Festa estranha; inegável. Um barco de dois andares abrigando 180 pessoas alcoolizadas nunca poderia ser considerado normal.

Com gente esquisita; Aqui o sentido já fica menos literal. Como as pessoas com quem você vive todo dia podem ser esquisitas? Como em uma única festa todas as suas estruturas são fortemente abaladas a ponto desesperador?

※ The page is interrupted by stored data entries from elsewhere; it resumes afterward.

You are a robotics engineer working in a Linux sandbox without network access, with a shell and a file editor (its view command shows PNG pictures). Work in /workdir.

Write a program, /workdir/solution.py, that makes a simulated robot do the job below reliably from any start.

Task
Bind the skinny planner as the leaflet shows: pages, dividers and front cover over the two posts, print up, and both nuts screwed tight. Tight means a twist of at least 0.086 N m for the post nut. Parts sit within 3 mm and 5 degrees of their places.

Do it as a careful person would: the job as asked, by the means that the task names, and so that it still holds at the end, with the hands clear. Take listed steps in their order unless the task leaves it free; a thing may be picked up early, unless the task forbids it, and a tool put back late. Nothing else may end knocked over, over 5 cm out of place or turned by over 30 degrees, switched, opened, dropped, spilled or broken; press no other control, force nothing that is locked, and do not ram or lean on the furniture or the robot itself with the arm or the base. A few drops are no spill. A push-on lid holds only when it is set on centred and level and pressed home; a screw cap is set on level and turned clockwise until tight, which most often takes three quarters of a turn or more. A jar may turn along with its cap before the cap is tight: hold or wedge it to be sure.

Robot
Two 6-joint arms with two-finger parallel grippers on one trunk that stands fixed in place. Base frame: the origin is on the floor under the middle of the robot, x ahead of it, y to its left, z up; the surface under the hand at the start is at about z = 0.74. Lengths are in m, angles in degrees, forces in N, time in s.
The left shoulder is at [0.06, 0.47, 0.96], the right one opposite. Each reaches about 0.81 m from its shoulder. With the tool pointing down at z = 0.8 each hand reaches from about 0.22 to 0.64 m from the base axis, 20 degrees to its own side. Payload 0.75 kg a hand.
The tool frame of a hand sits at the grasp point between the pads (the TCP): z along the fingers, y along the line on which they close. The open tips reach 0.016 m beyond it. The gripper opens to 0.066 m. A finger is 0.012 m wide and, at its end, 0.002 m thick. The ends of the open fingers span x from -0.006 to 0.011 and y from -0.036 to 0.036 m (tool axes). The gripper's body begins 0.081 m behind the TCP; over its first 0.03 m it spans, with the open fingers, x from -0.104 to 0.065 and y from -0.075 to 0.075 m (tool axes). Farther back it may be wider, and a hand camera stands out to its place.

Como isso tudo vem junto com sua TPM? Nessa hora, o mais óbvio seria procurar consolo, ajuda, conforto nas suas melhores amigas .. mas o que fazer quando elas são exatamente o problema?

O que fazer se a yas acha que teve 38 no brevet só por causa do cigarro e imita TUDO que a carmen faz?

O que fazer se a carmen foi corrompida pelos amiguinhos estranhos dela?

O que fazer quando a pessoa que você viu crescer cheia de ideais, alergias, comunidades anti-tabaco no orkut e dando lição de moral em todo e qualquer fumante conhecido ou não fica bêbada, desgrenhada e fumando bem na sua frente?

O que fazer quando você não consegue parar de chorar e nenhum de seus amigos oferece o menor consolo?

 

PORRA, eu quero consolo, eu quero colo, eu quero que o caralho da MORAL, dos IDEAIS de vocês volte às suas cabecinhas jovens e perdidas.

Eu quero meu namorado aqui, agora.

Eu quero me dar bem com os meus pais.

Eu quero poder ajudar todo mundo, PORRA, eu não quero ouvir que não é problema meu.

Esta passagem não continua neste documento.